Example data, as Tyler said, is important. I interpreted your question differently because I thought your data was different. I didn't take the - as a literal subtraction of numerics, but a combination of variables.
DF <- expand.grid(market = LETTERS[1:5],
date = Sys.Date()+(0:5),
sitename = letters[1:2])
n <- nrow(DF)
DF$impression <- sample(100, n, replace=TRUE)
DF$clicks <- sample(100, n, replace=TRUE)

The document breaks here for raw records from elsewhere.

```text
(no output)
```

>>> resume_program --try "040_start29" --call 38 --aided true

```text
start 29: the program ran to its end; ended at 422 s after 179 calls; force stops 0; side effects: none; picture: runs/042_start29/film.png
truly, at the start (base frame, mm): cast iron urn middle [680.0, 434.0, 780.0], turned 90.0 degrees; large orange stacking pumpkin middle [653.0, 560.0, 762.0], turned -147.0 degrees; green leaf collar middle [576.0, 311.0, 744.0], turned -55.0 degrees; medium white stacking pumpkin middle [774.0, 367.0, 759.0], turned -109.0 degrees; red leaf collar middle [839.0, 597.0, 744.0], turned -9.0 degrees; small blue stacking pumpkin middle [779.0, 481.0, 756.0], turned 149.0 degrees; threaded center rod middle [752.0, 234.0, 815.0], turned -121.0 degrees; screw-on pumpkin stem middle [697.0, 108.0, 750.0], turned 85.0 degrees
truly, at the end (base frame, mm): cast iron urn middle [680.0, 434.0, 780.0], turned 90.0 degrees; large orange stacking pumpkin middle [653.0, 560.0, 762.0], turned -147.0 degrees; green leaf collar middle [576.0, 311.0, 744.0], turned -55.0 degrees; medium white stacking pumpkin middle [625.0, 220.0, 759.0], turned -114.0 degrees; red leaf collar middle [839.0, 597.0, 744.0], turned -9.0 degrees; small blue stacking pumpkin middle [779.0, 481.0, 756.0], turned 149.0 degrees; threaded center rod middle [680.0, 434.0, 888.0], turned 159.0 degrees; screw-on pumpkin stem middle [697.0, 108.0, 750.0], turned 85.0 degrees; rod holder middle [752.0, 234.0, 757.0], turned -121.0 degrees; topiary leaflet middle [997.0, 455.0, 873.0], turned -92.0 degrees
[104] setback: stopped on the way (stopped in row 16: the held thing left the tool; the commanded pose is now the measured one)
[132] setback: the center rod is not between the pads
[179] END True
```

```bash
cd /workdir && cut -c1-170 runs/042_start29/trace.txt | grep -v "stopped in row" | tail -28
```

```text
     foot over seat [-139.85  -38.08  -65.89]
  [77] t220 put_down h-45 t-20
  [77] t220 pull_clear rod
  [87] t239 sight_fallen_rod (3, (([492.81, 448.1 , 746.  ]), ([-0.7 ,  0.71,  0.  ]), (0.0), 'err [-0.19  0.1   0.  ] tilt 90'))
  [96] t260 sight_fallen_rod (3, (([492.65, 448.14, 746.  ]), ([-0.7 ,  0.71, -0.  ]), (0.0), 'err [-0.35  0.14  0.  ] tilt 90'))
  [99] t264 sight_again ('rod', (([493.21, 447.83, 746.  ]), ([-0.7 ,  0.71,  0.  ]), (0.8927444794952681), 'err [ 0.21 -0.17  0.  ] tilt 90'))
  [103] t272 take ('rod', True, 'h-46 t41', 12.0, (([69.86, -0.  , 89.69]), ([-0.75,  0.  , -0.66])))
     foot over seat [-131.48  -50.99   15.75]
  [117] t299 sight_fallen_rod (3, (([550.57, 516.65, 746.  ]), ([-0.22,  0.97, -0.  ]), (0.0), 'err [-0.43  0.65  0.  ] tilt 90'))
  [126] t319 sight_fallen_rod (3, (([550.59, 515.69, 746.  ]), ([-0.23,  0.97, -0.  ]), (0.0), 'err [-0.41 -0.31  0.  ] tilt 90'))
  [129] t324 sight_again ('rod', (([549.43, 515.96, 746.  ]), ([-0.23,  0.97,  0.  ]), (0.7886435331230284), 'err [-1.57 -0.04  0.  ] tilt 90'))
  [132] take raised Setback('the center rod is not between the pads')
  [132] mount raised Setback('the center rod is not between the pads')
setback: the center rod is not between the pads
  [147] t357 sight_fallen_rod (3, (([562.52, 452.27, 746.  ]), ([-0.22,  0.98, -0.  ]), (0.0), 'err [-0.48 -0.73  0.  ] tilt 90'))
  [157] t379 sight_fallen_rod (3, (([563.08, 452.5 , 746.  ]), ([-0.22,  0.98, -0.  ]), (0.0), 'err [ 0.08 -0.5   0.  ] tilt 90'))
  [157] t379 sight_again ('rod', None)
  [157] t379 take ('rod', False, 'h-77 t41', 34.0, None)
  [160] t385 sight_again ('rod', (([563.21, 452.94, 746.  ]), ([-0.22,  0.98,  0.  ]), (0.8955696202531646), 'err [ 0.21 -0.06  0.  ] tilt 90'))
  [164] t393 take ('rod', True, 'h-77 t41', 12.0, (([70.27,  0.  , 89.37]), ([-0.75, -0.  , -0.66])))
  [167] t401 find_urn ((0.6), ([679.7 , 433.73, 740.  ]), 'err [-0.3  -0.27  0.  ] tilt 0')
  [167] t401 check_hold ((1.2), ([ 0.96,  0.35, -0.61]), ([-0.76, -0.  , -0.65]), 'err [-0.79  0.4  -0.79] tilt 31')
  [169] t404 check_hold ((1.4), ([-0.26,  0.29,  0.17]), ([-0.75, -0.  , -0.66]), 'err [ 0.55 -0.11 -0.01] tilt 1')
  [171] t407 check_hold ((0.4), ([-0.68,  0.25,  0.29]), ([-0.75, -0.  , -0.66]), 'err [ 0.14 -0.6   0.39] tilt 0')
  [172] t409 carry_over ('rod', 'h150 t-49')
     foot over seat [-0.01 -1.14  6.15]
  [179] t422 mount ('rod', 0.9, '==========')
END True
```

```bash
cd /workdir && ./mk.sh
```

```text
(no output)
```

I find the reshape2 package useful for these sort of transpositions/transformations/rearrangements.
library("reshape2")
dcast(melt(DF, id.vars=c("market","date","sitename")),
market+date~sitename+variable)
gives
market date a_impression a_clicks b_impression b_clicks
1 A 2012-02-28 74 97 11 71
2 A 2012-02-29 34 30 88 35
3 A 2012-03-01 40 85 40 49
4 A 2012-03-02 46 12 99 20
5 A 2012-03-03 6 95 85 56
6 A 2012-03-04 61 61 42 64
7 B 2012-02-28 4 53 74 9
8 B 2012-02-29 43 27 92 59
9 B 2012-03-01 34 26 86 43
10 B 2012-03-02 81 47 84 35
11 B 2012-03-03 3 5 91 48
12 B 2012-03-04 19 26 99 21
13 C 2012-02-28 22 31 100 53
14 C 2012-02-29 40 83 95 27
15 C 2012-03-01 78 89 81 29
16 C 2012-03-02 57 55 79 87
17 C 2012-03-03 37 61 3 97
18 C 2012-03-04 83 61 41 77
19 D 2012-02-28 81 18 47 3
20 D 2012-02-29 90 100 17 83
21 D 2012-03-01 12 40 35 93
22 D 2012-03-02 85 14 63 67
23 D 2012-03-03 63 53 29 58
24 D 2012-03-04 40 79 56 70
25 E 2012-02-28 97 62 68 31
26 E 2012-02-29 24 84 17 63
27 E 2012-03-01 94 93 32 2
28 E 2012-03-02 6 26 86 26
29 E 2012-03-03 100 34 37 80
30 E 2012-03-04 89 87 72 11
The column names have a _ between them rather than a -, but you can change that if you want. I wouldn't recommend it, though, because then you will have problems later referencing the column since the - will be taken as subtraction (you would need to quote the name).